The case of the feuding personal-injury specialists may be unusual in the depth of its bitterness, but it's hardly unprecedented. The litigation reflects the jarring impact that people are feeling in the hazardous new world of tort reform and soaring health-care costs, a place where lawyers and doctors spin their wheels and forge deals — and underinsured accident victims take the brunt of the collision.
The way Joseph Ramos tells it, he first found out about the deal within the Deal in the spring of 2003. He was at work, waiting impatiently for the office manager to finish whatever she was doing at her computer so that she could help him. Time dragged on, and finally he demanded to know what was taking so long.
"She said, 'Joe, I'm separating out these charges for David Mintz,'" Ramos recalls. "'Giving back that 20 percent — do you know how much work that is?'"
Twenty percent? David Mintz? Ramos had worked with an attorney named David Mintz, but giving back 20 percent was not part of the Deal.
On its surface, the Deal seemed straightforward enough.
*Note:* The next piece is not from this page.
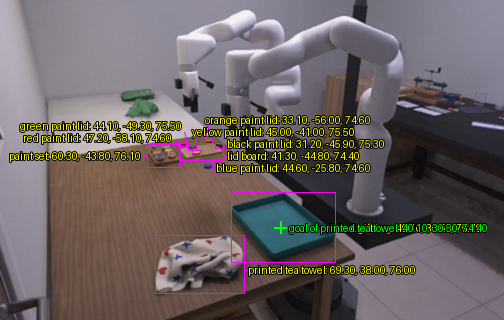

Ramos, a doctor of emergency medicine, had built a successful business treating people who'd suffered on-the-job-injuries (otherwise known as workers' comp cases); by 2001, he owned three clinics in the Denver area and was looking to expand into the treatment of auto-accident victims. He formed a partnership with Robert Walford, a chiropractor and physical therapist, in order to offer a range of treatment services under one roof. The new company, Spine and Injury Centers, opened its first clinic in 2002 and, through a network of related companies, provided acupuncture, massage and other therapies as well.
To get patients for the new enterprise, Ramos and Walford had to invest heavily in marketing — and in building relationships with attorneys. Like PI lawyers, doctors who specialize in accident cases have had to adapt to the loss of PIP coverage. Walford and Ramos agreed to provide treatment without requiring payment up front in return for a lien against any possible settlement in the case. To make it work, they'd have to rely on personal-injury lawyers to refer their banged-up clients to the "lien doctors" in the first place.
"When the tort system changed," Ramos explains, "people couldn't get care unless a doctor agreed to get payment at the end. That, or trade chickens with them or something. That means your alliances are with attorneys, whether you like it or not. They can be very good to you or very bad to you. They control the checkbook."
Part of the Deal, Ramos says, was that Spine and Injury Centers shelled out thousands of dollars a month for marketing, directly and indirectly, including $10,000 a month to something called the Lawyer Connection. Owned by Julia Mintz, David's wife, the Lawyer Connection ran print and TV ads promoting the Mintz Law Firm; accident victims who called the ad's toll-free number in search of legal advice would be referred to the firm for a consultation. If those callers also needed medical care, they were urged to see one of several providers. Those providers had either paid for their own ads through the Lawyer Connection or were contributing to the operation's overhead, including paying for the phone dispatchers who screened the calls. According to Ramos, Walford and a few other chiropractors around town were subsidizing Mintz's marketing efforts in return for having Mintz clients referred to them for treatment.